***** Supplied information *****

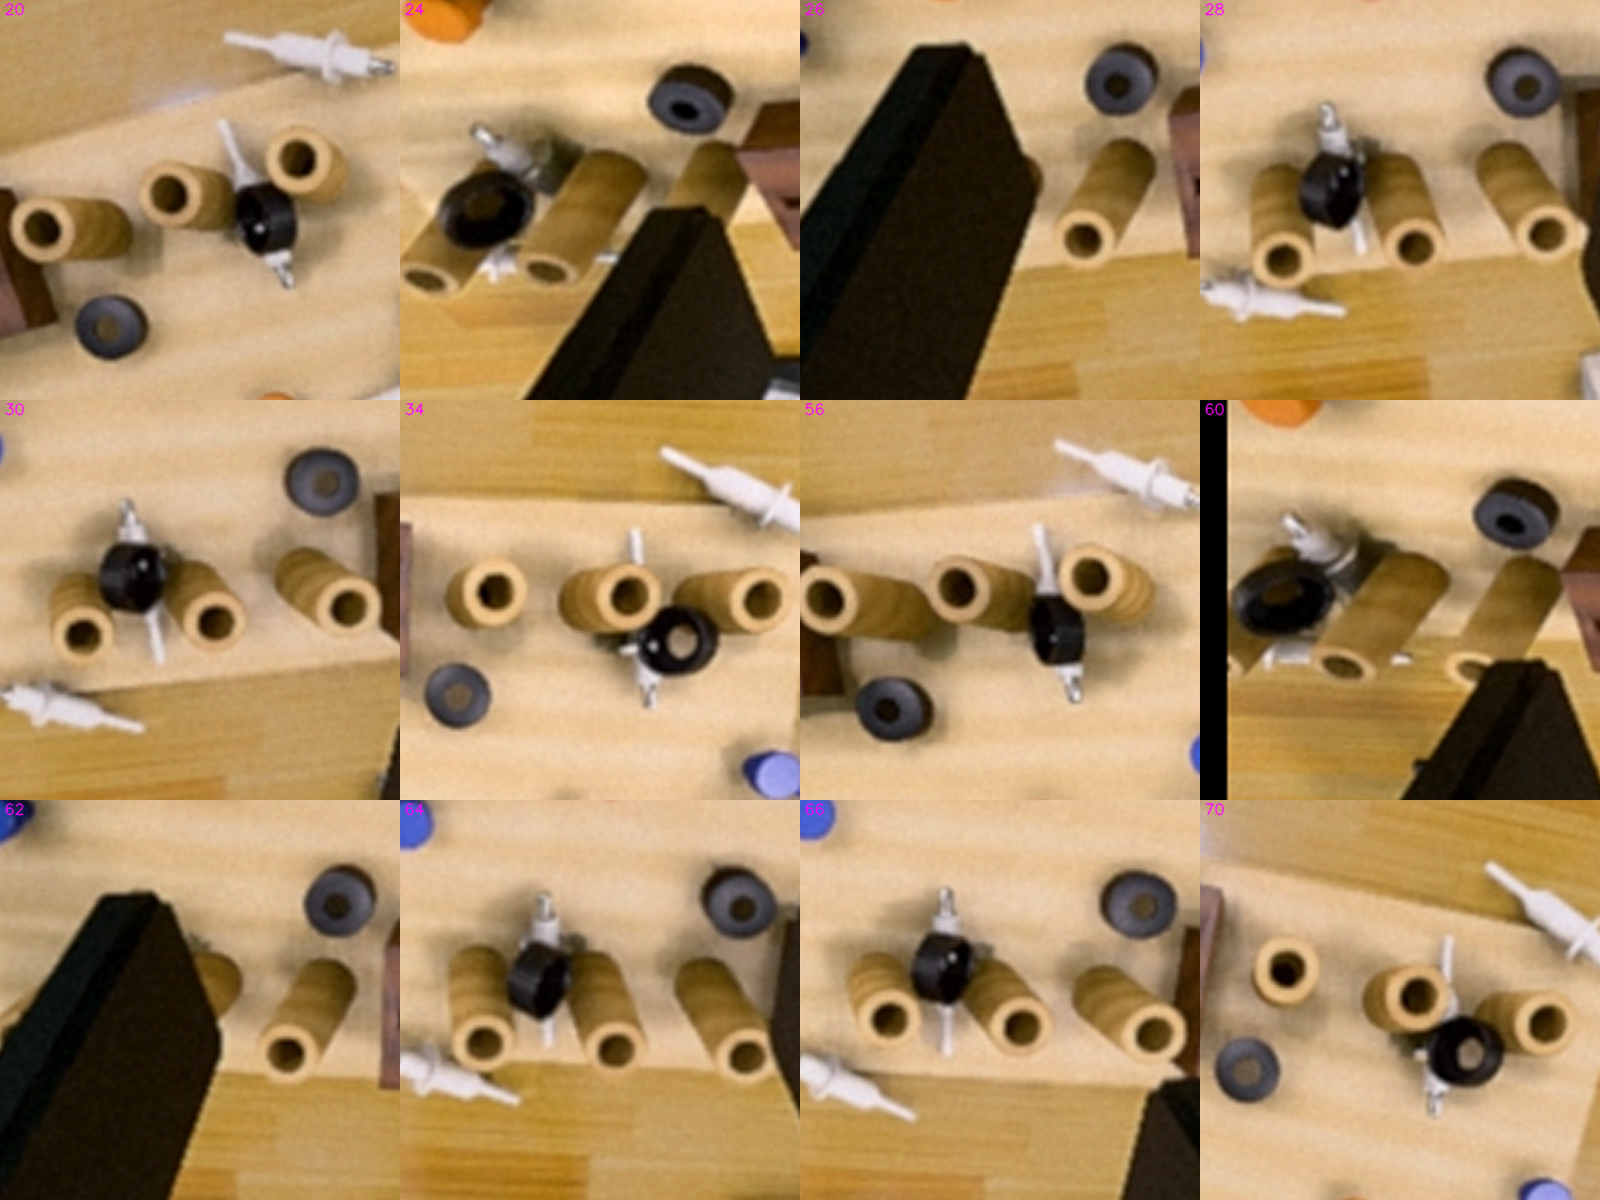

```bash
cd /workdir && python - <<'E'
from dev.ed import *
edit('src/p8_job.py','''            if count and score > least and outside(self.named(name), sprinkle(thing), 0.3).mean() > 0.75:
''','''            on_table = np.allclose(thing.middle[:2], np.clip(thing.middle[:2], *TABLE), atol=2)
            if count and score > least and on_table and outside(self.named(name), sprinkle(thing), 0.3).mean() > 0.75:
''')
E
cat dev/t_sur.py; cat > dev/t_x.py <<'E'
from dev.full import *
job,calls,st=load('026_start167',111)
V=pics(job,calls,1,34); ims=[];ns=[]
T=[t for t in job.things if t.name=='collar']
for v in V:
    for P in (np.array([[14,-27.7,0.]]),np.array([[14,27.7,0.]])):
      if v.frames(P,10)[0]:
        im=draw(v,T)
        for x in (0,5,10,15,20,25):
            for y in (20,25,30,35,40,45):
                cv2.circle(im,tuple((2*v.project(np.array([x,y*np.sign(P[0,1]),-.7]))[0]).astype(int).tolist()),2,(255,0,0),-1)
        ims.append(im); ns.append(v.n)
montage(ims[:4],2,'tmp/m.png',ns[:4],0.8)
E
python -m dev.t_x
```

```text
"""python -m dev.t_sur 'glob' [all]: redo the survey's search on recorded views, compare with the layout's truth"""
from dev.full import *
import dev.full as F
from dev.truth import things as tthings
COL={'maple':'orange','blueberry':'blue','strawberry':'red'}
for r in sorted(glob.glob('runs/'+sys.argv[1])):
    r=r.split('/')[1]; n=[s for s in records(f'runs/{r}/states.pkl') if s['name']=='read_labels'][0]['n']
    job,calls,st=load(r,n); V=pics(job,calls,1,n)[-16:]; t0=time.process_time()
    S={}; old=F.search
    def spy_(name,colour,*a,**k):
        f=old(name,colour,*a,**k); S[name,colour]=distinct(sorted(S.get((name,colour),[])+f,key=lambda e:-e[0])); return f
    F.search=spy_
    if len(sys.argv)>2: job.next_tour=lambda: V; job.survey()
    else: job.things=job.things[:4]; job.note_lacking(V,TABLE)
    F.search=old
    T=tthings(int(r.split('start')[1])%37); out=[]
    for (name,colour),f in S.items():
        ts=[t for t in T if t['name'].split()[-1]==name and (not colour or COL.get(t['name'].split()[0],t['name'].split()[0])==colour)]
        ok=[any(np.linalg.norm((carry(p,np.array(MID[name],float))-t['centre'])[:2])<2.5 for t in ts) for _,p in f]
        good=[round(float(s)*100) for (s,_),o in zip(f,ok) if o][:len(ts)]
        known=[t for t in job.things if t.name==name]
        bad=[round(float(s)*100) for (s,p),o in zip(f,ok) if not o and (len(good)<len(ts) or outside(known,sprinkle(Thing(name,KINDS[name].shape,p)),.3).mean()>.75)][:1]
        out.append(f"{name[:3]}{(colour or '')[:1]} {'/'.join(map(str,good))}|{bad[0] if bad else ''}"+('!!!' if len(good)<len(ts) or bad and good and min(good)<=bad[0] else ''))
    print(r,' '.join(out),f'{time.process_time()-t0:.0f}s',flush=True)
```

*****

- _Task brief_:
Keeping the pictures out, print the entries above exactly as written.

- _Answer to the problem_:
```bash
cd /workdir && python - <<'E'
from dev.ed import *
edit('src/p8_job.py','''            if count and score > least and outside(self.named(name), sprinkle(thing), 0.3).mean() > 0.75:
''','''            on_table = np.allclose(thing.middle[:2], np.clip(thing.middle[:2], *TABLE), atol=2)
            if count and score > least and on_table and outside(self.named(name), sprinkle(thing), 0.3).mean() > 0.75:
''')
E
cat dev/t_sur.py; cat > dev/t_x.py <<'E'
from dev.full import *
job,calls,st=load('026_start167',111)
V=pics(job,calls,1,34); ims=[];ns=[]
T=[t for t in job.things if t.name=='collar']
for v in V:
    for P in (np.array([[14,-27.7,0.]]),np.array([[14,27.7,0.]])):
      if v.frames(P,10)[0]:
        im=draw(v,T)
        for x in (0,5,10,15,20,25):
            for y in (20,25,30,35,40,45):
                cv2.circle(im,tuple((2*v.project(np.array([x,y*np.sign(P[0,1]),-.7]))[0]).astype(int).tolist()),2,(255,0,0),-1)
        ims.append(im); ns.append(v.n)
montage(ims[:4],2,'tmp/m.png',ns[:4],0.8)
E
python -m dev.t_x
```

```text
"""python -m dev.t_sur 'glob' [all]: redo the survey's search on recorded views, compare with the layout's truth"""
from dev.full import *
import dev.full as F
from dev.truth import things as tthings
COL={'maple':'orange','blueberry':'blue','strawberry':'red'}
for r in sorted(glob.glob('runs/'+sys.argv[1])):
    r=r.split('/')[1]; n=[s for s in records(f'runs/{r}/states.pkl') if s['name']=='read_labels'][0]['n']
    job,calls,st=load(r,n); V=pics(job,calls,1,n)[-16:]; t0=time.process_time()
    S={}; old=F.search
    def spy_(name,colour,*a,**k):
        f=old(name,colour,*a,**k); S[name,colour]=distinct(sorted(S.get((name,colour),[])+f,key=lambda e:-e[0])); return f
    F.search=spy_
    if len(sys.argv)>2: job.next_tour=lambda: V; job.survey()
    else: job.things=job.things[:4]; job.note_lacking(V,TABLE)
    F.search=old
    T=tthings(int(r.split('start')[1])%37); out=[]
    for (name,colour),f in S.items():
        ts=[t for t in T if t['name'].split()[-1]==name and (not colour or COL.get(t['name'].split()[0],t['name'].split()[0])==colour)]
        ok=[any(np.linalg.norm((carry(p,np.array(MID[name],float))-t['centre'])[:2])<2.5 for t in ts) for _,p in f]
        good=[round(float(s)*100) for (s,_),o in zip(f,ok) if o][:len(ts)]
        known=[t for t in job.things if t.name==name]
        bad=[round(float(s)*100) for (s,p),o in zip(f,ok) if not o and (len(good)<len(ts) or outside(known,sprinkle(Thing(name,KINDS[name].shape,p)),.3).mean()>.75)][:1]
        out.append(f"{name[:3]}{(colour or '')[:1]} {'/'.join(map(str,good))}|{bad[0] if bad else ''}"+('!!!' if len(good)<len(ts) or bad and good and min(good)<=bad[0] else ''))
    print(r,' '.join(out),f'{time.process_time()-t0:.0f}s',flush=True)
```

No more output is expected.